Open MHillyer opened 1 month ago

MHillyer commented 1 month ago

As a MailOps administrator I use the metrics API to monitor my servers looking to see if any queues are getting too large so I can investigate further.

My monitoring tool of choice is overwhelmed by the sheer number of metrics returned because I get data on each and every queue that is active, when I only care about larger queues.

If I can pass an argument to say what the smallest queue size is that I care about, I can significantly narrow down how much data the API returns, without losing any relevant information for my monitoring purposes.

For example, I could pass that min size is 1000 and any queues smaller than 1000 messages would not be returned by the metrics API.

wez commented 1 month ago

The situation behind this has more nuance than a simple minimum threshold for queue size, because the metrics don't know that they are associated with a queue, and the logic for exporting metrics doesn't know about the concept of a queue, because metrics and exporting is part of a separate crate independent from the queuing portion of kumod.

While we can fairly easily decide to set a minimum threshold for literally just the scheduled_count metric we cannot easily know in the exporter that the other half-dozen or so related metrics should be excluded if the scheduled_count is below some threshold without introducing quadratic complexity to the exporter where every metric needs to know about its overall relationship with others and resolve and evaluate the queue size metric from that association.

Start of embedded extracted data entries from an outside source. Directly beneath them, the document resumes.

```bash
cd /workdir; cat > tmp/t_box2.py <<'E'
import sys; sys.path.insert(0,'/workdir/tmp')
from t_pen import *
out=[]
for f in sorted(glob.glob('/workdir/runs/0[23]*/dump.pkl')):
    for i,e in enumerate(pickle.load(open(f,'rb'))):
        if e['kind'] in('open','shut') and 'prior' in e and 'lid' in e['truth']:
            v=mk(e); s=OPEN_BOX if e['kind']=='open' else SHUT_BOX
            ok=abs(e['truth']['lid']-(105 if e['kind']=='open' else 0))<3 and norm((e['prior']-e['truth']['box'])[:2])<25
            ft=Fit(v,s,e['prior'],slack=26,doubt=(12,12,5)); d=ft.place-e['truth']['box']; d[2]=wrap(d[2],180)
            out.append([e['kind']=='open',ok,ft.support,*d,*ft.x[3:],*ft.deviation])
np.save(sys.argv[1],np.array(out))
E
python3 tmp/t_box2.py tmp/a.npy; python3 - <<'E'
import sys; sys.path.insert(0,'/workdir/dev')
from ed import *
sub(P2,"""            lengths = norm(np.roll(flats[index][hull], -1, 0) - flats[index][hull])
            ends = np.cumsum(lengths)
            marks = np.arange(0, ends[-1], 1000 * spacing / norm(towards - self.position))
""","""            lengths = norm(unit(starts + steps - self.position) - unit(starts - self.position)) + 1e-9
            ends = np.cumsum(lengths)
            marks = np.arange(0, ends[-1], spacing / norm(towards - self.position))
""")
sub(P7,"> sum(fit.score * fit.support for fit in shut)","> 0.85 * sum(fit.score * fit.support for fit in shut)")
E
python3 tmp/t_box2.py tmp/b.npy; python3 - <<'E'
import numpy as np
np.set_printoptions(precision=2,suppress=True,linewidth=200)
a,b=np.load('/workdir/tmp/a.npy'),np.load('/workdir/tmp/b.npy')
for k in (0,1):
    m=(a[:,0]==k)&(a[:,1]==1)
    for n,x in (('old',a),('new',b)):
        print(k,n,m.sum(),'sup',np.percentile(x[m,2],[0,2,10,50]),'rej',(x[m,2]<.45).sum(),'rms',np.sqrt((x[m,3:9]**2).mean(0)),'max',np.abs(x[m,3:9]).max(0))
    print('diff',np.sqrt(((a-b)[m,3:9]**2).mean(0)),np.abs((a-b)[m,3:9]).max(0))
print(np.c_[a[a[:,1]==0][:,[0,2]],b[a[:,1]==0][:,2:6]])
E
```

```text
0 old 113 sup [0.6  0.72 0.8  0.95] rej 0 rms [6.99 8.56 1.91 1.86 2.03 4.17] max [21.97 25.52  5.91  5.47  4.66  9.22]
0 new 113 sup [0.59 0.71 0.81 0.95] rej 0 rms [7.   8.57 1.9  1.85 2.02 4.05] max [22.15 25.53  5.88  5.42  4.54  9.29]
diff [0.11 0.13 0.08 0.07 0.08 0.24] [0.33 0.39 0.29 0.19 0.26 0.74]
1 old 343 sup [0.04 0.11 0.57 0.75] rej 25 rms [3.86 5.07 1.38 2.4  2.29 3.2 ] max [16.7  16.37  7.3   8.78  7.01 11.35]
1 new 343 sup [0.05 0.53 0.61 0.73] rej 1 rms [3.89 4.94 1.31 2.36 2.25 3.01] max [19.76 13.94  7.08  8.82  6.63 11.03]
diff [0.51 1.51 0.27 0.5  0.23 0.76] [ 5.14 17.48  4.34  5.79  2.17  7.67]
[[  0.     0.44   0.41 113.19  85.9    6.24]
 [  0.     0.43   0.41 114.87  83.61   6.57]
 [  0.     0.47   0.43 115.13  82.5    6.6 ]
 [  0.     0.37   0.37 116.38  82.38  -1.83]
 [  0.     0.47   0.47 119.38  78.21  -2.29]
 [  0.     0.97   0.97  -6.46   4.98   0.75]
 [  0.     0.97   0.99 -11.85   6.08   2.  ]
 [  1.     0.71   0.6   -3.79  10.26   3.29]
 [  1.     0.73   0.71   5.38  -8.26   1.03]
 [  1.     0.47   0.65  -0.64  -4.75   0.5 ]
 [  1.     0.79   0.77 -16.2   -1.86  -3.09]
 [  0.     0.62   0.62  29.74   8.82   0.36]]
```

We could shift the responsibility for exclusion to the client by making them explicitly pass in the list of metrics and their thresholds as part of the /metrics GET request, but there are already quite a few different variations of metrics and rollups and that list would immediately become very cluttered and difficult to manage.

The way I'm leaning at the moment is that it might best to leave that sort of filtering logic to the prometheus configuration as discussed in https://grafana.com/blog/2022/10/20/how-to-manage-high-cardinality-metrics-in-prometheus-and-kubernetes/ and https://prometheus.io/docs/prometheus/latest/configuration/recording_rules/ because the configuration is at least easier to see and understand in the prometheus config file vs. all pushed into a giant HTTP URL.

In discussion with a customer, I got the impression that the prometheus export doesn't really work as well as desired at scale because the cardinality is so high, and there are some operational states around understanding the various causes of throttling that cannot be expressed in the relatively limited numerical form that prometheus supports. What I'm exploring at the moment is a non-prometheus endpoint that can more easily be constrained with thresholds and also show textual and timestamp information; for example, we could indicate that the maintainer has reached a connection cap to to hitting a specific provider throttle, it's name, and when that state came into effect.